Disclaimer: I don't know Emacs Lisp, but I know Lisp.
What I believe you are running into is read/print confusion with uninterned symbols. That is to say, I suspect that (make-symbol ...)
in Emacs Lisp, just like the same-named function in other dialects such as Common Lisp, creates a new symbol object which has nothing to do with a symbol of the same name that is scanned from a printed notation (from a file, terminal, string, edit buffer, ...).
Your code works when you grab the printed output of your code-generating function (a.k.a S-expression), because the printed notation of the symbol four
is read-back into Lisp and interned, causing that notation to become the same object as the name of the function four
.
But (make-symbol "four")
is a different symbol object. When you use eval
on the code which comes out of your function, you are using the data structure directly and so your mistake is not covered up by reducing the code to text and reading it back. The symbol does not get converted to the token four
and back to the object four
via interning. eval
will see your original symbol that came from make-symbol
: the same machine pointer to the same piece of memory.
(In Common Lisp, the "uninterned symbol" coming from (make-symbol "four")
is normally printed with a hash-dot notation, like #:four
so you can spot them. (Actually #:
means symbol with no home package, not uninterned, but that's very obscure Common Lisp subtlety.))
Anyway, look for a function called intern
. (intern "four")
will look up the existing symbol with that name and return it, rather than make a new one.

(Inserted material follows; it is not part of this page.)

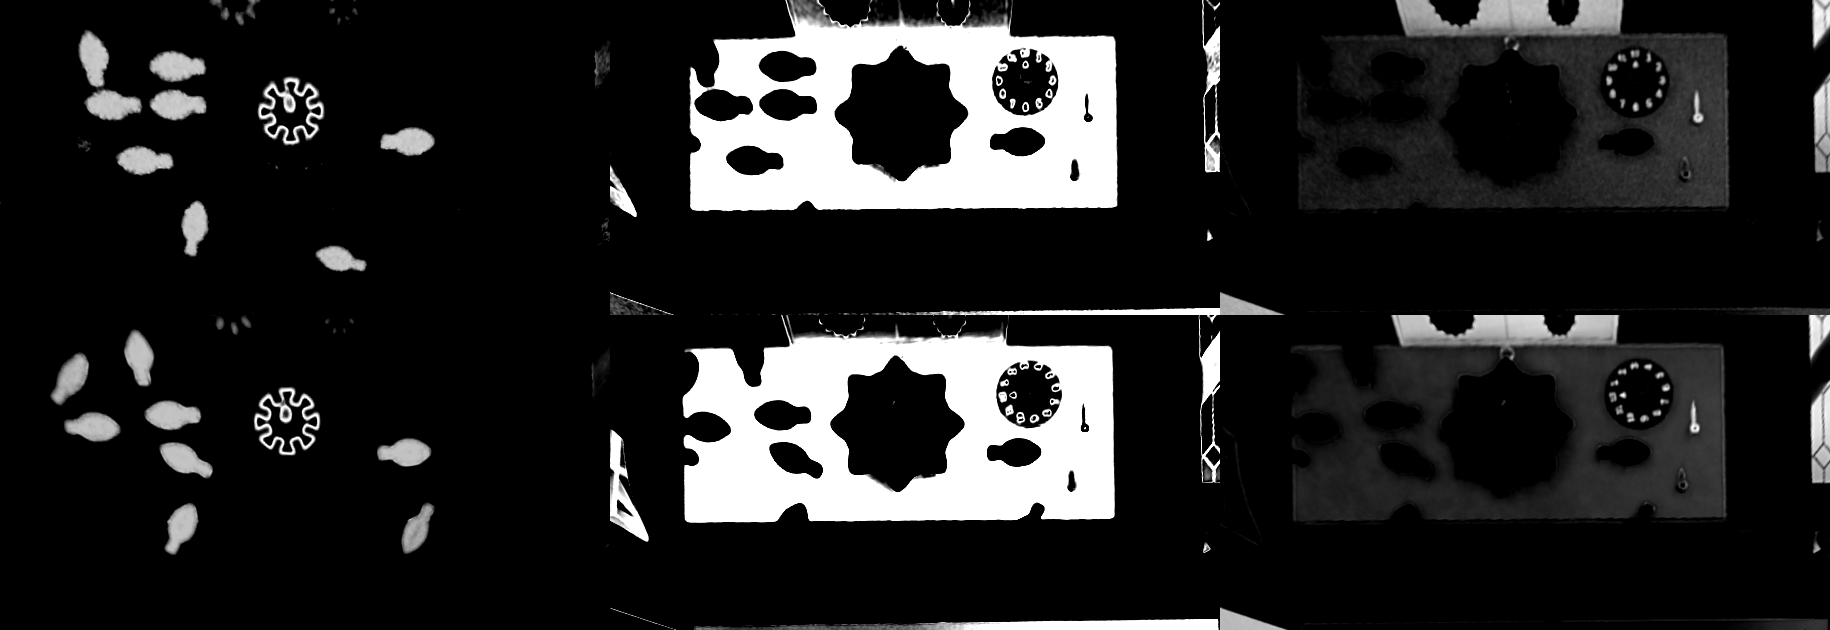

;; two symbol interns for same name result in the same object
;; we are comparing the same pointer to itself
(eq (intern "foo") (intern "foo")) -> t
;; two symbol constructions result in two different object
;; two different pointers to separately allocated objects
(eq (make-symbol "foo") (make-symbol "foo")) -> nil
Also:
You really must learn backquote if you want to write code-generating code. Otherwise you're doing it in a 1960's way rather than the modern 1970's way:
;; don't let your friends do this:
(defun makeplusser (x)
(list 'defun (make-symbol (format "%s+" x)) '(y)
(list '+ (list x) 'y)))
;; teach them this:
(defun makeplusser (x)
`(defun ,(intern (format "%s+" x)) (y)
(+ (,x) y)))
;; even more clearly, perhaps
(defun makeplusser (func-to-call)
(let ((func-name (format "%s+" x)))
`(defun ,func-name (arg)
(+ (,func-to-call) arg))))
When to use make-symbol
Use make-symbol
when you need to create a guaranteed unique symbol (not the same object as any other symbol) even if it happens to have the same name as other symbols. Other Lisp dialects also have a function called gensym
which is like make-symbol
but it also appends an incrementing numeric stamp to the name to make it easier to distinguish these "gensyms" when multiple ones occur in the same context. gensym
is much more commonly used than make-symbol
in Lisps that have it. Unique symbols are useful in code generation (macros) for generating unique labels for things that must be absolutely invisible to the surrounding code, such as temporary local variables within the inserted block of code. Your function's argument should be a unique symbol:
;; even more clearly, perhaps
(defun makeplusser (func-to-call)
(let ((func-name (format "%s+" x))
(arg-sym (make-symbol "arg"))
`(defun ,func-name (,arg)
(+ (,func-to-call) ,arg))))
The reason is: Emacs Lisp is dynamically scoped. If we call the argument y
, there is a risk that the user function which is called, like (four)
might contain a reference to y
, where the programmer's intent is to reach his or her own variable y
. But your generated function accidentally captures the reference!
By using a gensym for the argument, we avoid that problem; there is no chance that the user's code can refer to the argument: we have achieved "hygiene" or "transparency".